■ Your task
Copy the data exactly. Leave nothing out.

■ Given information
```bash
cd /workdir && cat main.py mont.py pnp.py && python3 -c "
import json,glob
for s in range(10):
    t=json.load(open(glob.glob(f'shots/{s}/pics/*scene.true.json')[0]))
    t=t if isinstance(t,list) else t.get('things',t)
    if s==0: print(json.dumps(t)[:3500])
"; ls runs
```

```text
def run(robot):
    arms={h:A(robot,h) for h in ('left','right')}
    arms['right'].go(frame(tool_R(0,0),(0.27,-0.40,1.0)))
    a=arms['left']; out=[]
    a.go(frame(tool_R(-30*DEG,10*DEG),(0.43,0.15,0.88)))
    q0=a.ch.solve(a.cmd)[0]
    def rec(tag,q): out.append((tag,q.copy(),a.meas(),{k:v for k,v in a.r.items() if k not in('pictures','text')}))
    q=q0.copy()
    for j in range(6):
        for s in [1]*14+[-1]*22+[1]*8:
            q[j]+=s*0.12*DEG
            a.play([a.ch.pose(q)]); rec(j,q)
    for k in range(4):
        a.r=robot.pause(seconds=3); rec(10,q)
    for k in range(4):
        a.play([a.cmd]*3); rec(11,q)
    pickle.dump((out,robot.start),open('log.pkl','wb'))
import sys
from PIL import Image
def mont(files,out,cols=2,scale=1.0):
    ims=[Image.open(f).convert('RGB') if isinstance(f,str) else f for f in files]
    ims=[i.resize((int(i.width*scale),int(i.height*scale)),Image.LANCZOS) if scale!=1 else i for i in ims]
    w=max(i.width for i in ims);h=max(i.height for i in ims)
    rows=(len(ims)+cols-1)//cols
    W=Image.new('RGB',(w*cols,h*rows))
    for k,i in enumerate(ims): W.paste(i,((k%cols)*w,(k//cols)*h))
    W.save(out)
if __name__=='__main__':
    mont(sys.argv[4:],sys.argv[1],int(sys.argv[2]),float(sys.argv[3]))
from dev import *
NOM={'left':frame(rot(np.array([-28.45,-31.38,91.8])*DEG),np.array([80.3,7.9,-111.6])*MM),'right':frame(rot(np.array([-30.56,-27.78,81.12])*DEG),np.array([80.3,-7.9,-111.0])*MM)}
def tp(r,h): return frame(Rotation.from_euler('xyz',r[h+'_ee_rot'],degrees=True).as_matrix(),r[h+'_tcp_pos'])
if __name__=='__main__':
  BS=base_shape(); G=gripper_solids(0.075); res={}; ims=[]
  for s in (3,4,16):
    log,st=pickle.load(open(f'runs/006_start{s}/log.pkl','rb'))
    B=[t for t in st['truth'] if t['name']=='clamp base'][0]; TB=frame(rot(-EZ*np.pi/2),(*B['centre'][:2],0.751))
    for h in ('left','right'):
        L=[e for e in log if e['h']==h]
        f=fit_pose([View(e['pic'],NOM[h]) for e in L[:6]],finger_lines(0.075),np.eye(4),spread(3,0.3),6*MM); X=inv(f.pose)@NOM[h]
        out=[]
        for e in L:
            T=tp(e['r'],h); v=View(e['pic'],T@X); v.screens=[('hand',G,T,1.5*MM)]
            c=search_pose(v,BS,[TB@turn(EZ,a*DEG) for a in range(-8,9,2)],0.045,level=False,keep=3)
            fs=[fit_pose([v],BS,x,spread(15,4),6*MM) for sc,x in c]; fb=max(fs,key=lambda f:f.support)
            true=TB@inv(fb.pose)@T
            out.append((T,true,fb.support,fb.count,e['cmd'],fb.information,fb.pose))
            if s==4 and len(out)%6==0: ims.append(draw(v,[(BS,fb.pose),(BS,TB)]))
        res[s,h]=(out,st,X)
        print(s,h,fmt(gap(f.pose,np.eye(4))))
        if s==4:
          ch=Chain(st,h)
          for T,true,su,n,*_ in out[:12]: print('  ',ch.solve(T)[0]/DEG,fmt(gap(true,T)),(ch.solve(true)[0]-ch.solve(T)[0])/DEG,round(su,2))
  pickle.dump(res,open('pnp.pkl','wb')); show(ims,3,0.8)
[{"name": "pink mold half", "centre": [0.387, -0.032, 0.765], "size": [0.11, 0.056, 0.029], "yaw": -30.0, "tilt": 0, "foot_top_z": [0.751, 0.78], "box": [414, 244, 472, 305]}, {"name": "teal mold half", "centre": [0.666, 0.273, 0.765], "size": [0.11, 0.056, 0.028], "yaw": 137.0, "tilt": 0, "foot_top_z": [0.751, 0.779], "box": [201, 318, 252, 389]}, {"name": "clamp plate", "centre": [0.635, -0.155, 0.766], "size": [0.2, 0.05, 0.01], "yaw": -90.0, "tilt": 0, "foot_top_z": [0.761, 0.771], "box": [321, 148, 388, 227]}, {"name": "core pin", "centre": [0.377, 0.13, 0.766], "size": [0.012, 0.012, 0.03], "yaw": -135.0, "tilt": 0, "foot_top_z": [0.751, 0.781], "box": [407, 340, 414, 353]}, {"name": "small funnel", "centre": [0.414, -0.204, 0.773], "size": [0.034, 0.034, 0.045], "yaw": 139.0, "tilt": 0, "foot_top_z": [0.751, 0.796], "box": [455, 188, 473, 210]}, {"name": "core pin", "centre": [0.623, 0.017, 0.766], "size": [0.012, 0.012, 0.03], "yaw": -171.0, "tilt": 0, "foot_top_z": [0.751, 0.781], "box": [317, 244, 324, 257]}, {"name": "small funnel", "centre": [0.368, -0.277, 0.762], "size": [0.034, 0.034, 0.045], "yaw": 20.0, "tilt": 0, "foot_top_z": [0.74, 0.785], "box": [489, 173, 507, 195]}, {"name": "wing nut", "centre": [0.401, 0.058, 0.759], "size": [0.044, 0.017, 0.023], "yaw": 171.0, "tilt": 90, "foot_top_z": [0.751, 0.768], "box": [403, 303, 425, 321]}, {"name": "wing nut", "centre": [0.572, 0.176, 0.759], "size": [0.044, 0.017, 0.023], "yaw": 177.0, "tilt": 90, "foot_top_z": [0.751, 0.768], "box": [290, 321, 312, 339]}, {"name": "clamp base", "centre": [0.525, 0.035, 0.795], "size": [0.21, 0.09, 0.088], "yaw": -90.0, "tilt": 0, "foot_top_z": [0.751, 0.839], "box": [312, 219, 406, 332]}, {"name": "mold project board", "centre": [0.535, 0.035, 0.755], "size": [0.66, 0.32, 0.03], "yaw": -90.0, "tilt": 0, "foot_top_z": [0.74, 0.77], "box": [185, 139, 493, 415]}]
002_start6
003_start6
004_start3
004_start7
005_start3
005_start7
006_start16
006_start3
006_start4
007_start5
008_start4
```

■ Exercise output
```bash
cd /workdir && cat main.py mont.py pnp.py && python3 -c "
import json,glob
for s in range(10):
    t=json.load(open(glob.glob(f'shots/{s}/pics/*scene.true.json')[0]))
    t=t if isinstance(t,list) else t.get('things',t)
    if s==0: print(json.dumps(t)[:3500])
"; ls runs
```

```text
def run(robot):
    arms={h:A(robot,h) for h in ('left','right')}
    arms['right'].go(frame(tool_R(0,0),(0.27,-0.40,1.0)))
    a=arms['left']; out=[]
    a.go(frame(tool_R(-30*DEG,10*DEG),(0.43,0.15,0.88)))
    q0=a.ch.solve(a.cmd)[0]
    def rec(tag,q): out.append((tag,q.copy(),a.meas(),{k:v for k,v in a.r.items() if k not in('pictures','text')}))
    q=q0.copy()
    for j in range(6):
        for s in [1]*14+[-1]*22+[1]*8:
            q[j]+=s*0.12*DEG
            a.play([a.ch.pose(q)]); rec(j,q)
    for k in range(4):
        a.r=robot.pause(seconds=3); rec(10,q)
    for k in range(4):
        a.play([a.cmd]*3); rec(11,q)
    pickle.dump((out,robot.start),open('log.pkl','wb'))
import sys
from PIL import Image
def mont(files,out,cols=2,scale=1.0):
    ims=[Image.open(f).convert('RGB') if isinstance(f,str) else f for f in files]
    ims=[i.resize((int(i.width*scale),int(i.height*scale)),Image.LANCZOS) if scale!=1 else i for i in ims]
    w=max(i.width for i in ims);h=max(i.height for i in ims)
    rows=(len(ims)+cols-1)//cols
    W=Image.new('RGB',(w*cols,h*rows))
    for k,i in enumerate(ims): W.paste(i,((k%cols)*w,(k//cols)*h))
    W.save(out)
if __name__=='__main__':
    mont(sys.argv[4:],sys.argv[1],int(sys.argv[2]),float(sys.argv[3]))
from dev import *
NOM={'left':frame(rot(np.array([-28.45,-31.38,91.8])*DEG),np.array([80.3,7.9,-111.6])*MM),'right':frame(rot(np.array([-30.56,-27.78,81.12])*DEG),np.array([80.3,-7.9,-111.0])*MM)}
def tp(r,h): return frame(Rotation.from_euler('xyz',r[h+'_ee_rot'],degrees=True).as_matrix(),r[h+'_tcp_pos'])
if __name__=='__main__':
  BS=base_shape(); G=gripper_solids(0.075); res={}; ims=[]
  for s in (3,4,16):
    log,st=pickle.load(open(f'runs/006_start{s}/log.pkl','rb'))
    B=[t for t in st['truth'] if t['name']=='clamp base'][0]; TB=frame(rot(-EZ*np.pi/2),(*B['centre'][:2],0.751))
    for h in ('left','right'):
        L=[e for e in log if e['h']==h]
        f=fit_pose([View(e['pic'],NOM[h]) for e in L[:6]],finger_lines(0.075),np.eye(4),spread(3,0.3),6*MM); X=inv(f.pose)@NOM[h]
        out=[]
        for e in L:
            T=tp(e['r'],h); v=View(e['pic'],T@X); v.screens=[('hand',G,T,1.5*MM)]
            c=search_pose(v,BS,[TB@turn(EZ,a*DEG) for a in range(-8,9,2)],0.045,level=False,keep=3)
            fs=[fit_pose([v],BS,x,spread(15,4),6*MM) for sc,x in c]; fb=max(fs,key=lambda f:f.support)
            true=TB@inv(fb.pose)@T
            out.append((T,true,fb.support,fb.count,e['cmd'],fb.information,fb.pose))
            if s==4 and len(out)%6==0: ims.append(draw(v,[(BS,fb.pose),(BS,TB)]))
        res[s,h]=(out,st,X)
        print(s,h,fmt(gap(f.pose,np.eye(4))))
        if s==4:
          ch=Chain(st,h)
          for T,true,su,n,*_ in out[:12]: print('  ',ch.solve(T)[0]/DEG,fmt(gap(true,T)),(ch.solve(true)[0]-ch.solve(T)[0])/DEG,round(su,2))
  pickle.dump(res,open('pnp.pkl','wb')); show(ims,3,0.8)
[{"name": "pink mold half", "centre": [0.387, -0.032, 0.765], "size": [0.11, 0.056, 0.029], "yaw": -30.0, "tilt": 0, "foot_top_z": [0.751, 0.78], "box": [414, 244, 472, 305]}, {"name": "teal mold half", "centre": [0.666, 0.273, 0.765], "size": [0.11, 0.056, 0.028], "yaw": 137.0, "tilt": 0, "foot_top_z": [0.751, 0.779], "box": [201, 318, 252, 389]}, {"name": "clamp plate", "centre": [0.635, -0.155, 0.766], "size": [0.2, 0.05, 0.01], "yaw": -90.0, "tilt": 0, "foot_top_z": [0.761, 0.771], "box": [321, 148, 388, 227]}, {"name": "core pin", "centre": [0.377, 0.13, 0.766], "size": [0.012, 0.012, 0.03], "yaw": -135.0, "tilt": 0, "foot_top_z": [0.751, 0.781], "box": [407, 340, 414, 353]}, {"name": "small funnel", "centre": [0.414, -0.204, 0.773], "size": [0.034, 0.034, 0.045], "yaw": 139.0, "tilt": 0, "foot_top_z": [0.751, 0.796], "box": [455, 188, 473, 210]}, {"name": "core pin", "centre": [0.623, 0.017, 0.766], "size": [0.012, 0.012, 0.03], "yaw": -171.0, "tilt": 0, "foot_top_z": [0.751, 0.781], "box": [317, 244, 324, 257]}, {"name": "small funnel", "centre": [0.368, -0.277, 0.762], "size": [0.034, 0.034, 0.045], "yaw": 20.0, "tilt": 0, "foot_top_z": [0.74, 0.785], "box": [489, 173, 507, 195]}, {"name": "wing nut", "centre": [0.401, 0.058, 0.759], "size": [0.044, 0.017, 0.023], "yaw": 171.0, "tilt": 90, "foot_top_z": [0.751, 0.768], "box": [403, 303, 425, 321]}, {"name": "wing nut", "centre": [0.572, 0.176, 0.759], "size": [0.044, 0.017, 0.023], "yaw": 177.0, "tilt": 90, "foot_top_z": [0.751, 0.768], "box": [290, 321, 312, 339]}, {"name": "clamp base", "centre": [0.525, 0.035, 0.795], "size": [0.21, 0.09, 0.088], "yaw": -90.0, "tilt": 0, "foot_top_z": [0.751, 0.839], "box": [312, 219, 406, 332]}, {"name": "mold project board", "centre": [0.535, 0.035, 0.755], "size": [0.66, 0.32, 0.03], "yaw": -90.0, "tilt": 0, "foot_top_z": [0.74, 0.77], "box": [185, 139, 493, 415]}]
002_start6
003_start6
004_start3
004_start7
005_start3
005_start7
006_start16
006_start3
006_start4
007_start5
008_start4
```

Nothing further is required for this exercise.